I stumbled on this picture of Tate this weekend, and had a moment. A long period actually where I felt sad, really sad, as I reflected on this perfect moment of time. I remember it so well. My favorite stage of her. She had just turned two and we had not yet started our crazy adventure of moving to another country... and back. More importantly, she was little. Up until very recently I have not been sad to see her reach a milestone, learn something new, or explore her independence. It was all very exciting and I encouraged it proudly. But now I am sad. I look at these pictures, and while it all seems like yesterday, she is a completely different kid. Not a baby anymore, by any means. She is a little girl. She doesn't need to sit on the counter to help me bake anymore- she can reach on a small stool. Her chubby cheeks, and dimples on her knuckles are gone.

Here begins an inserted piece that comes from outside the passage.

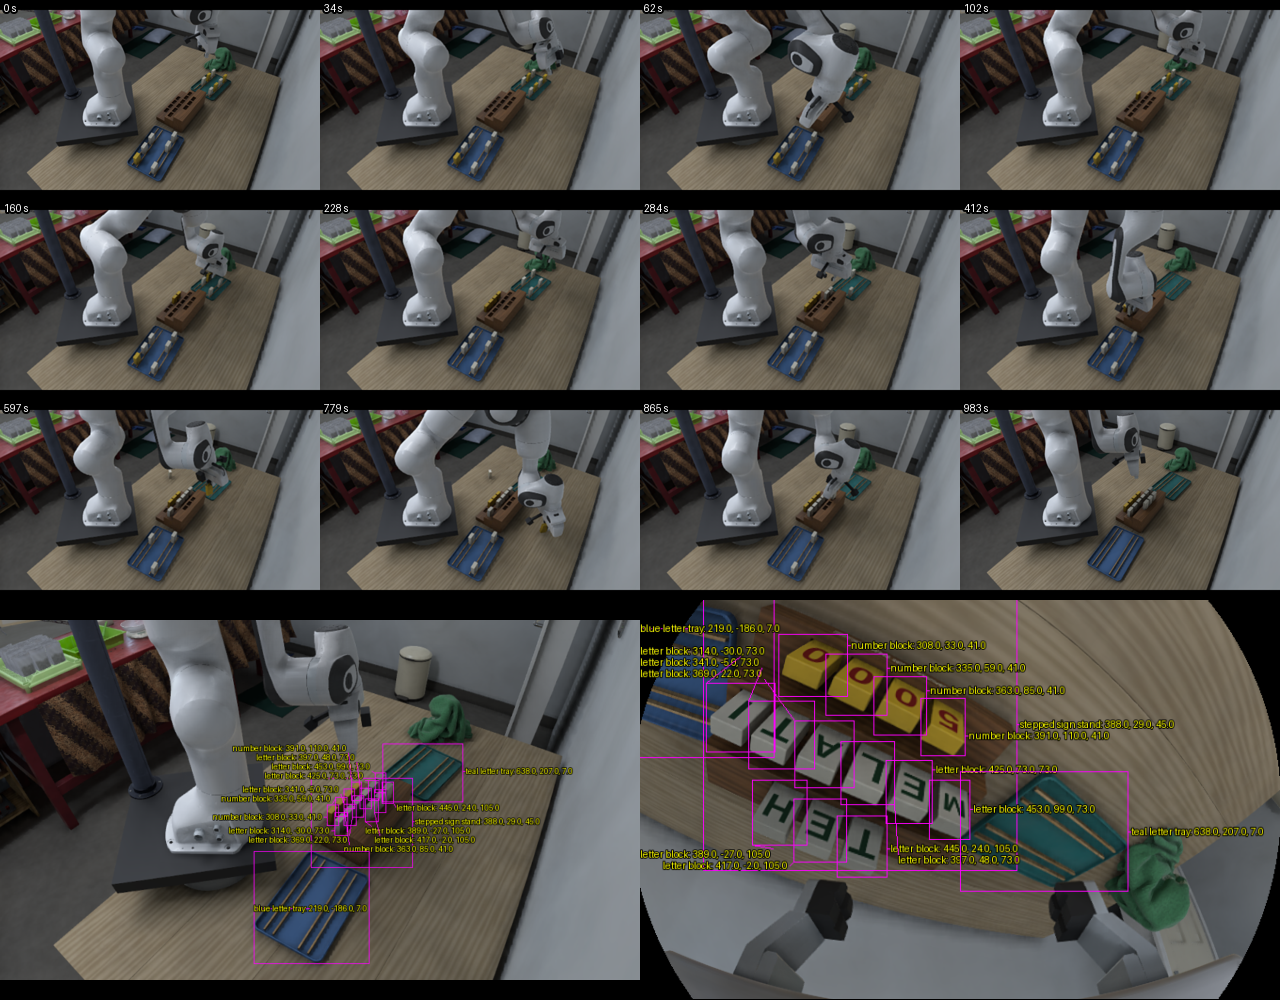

She dresses herself, and no longer needs to drink from a sippy.
And not that four hasn't brought a whole new slew of adorable things for her. She is still just as sweet, if not more. I am sad because I don't know that I'll get another one. A girl that is. For the record, I'm thrilled to be having twin boys. But, just like I never thought I'd have twins, I also never thought I'd only have one girl. We plan on three kids, and will get them quickly in just two pregnancies.
I wish I'd known that she would most likely be my only girl, and somehow figured out a way to slow down time. It's not that I have regrets, I'm confident that I soaked all of her up, as much as I could have. I'm good at that. I just wish time would stop now.
I'm not at all ready to say goodbye to my baby girl.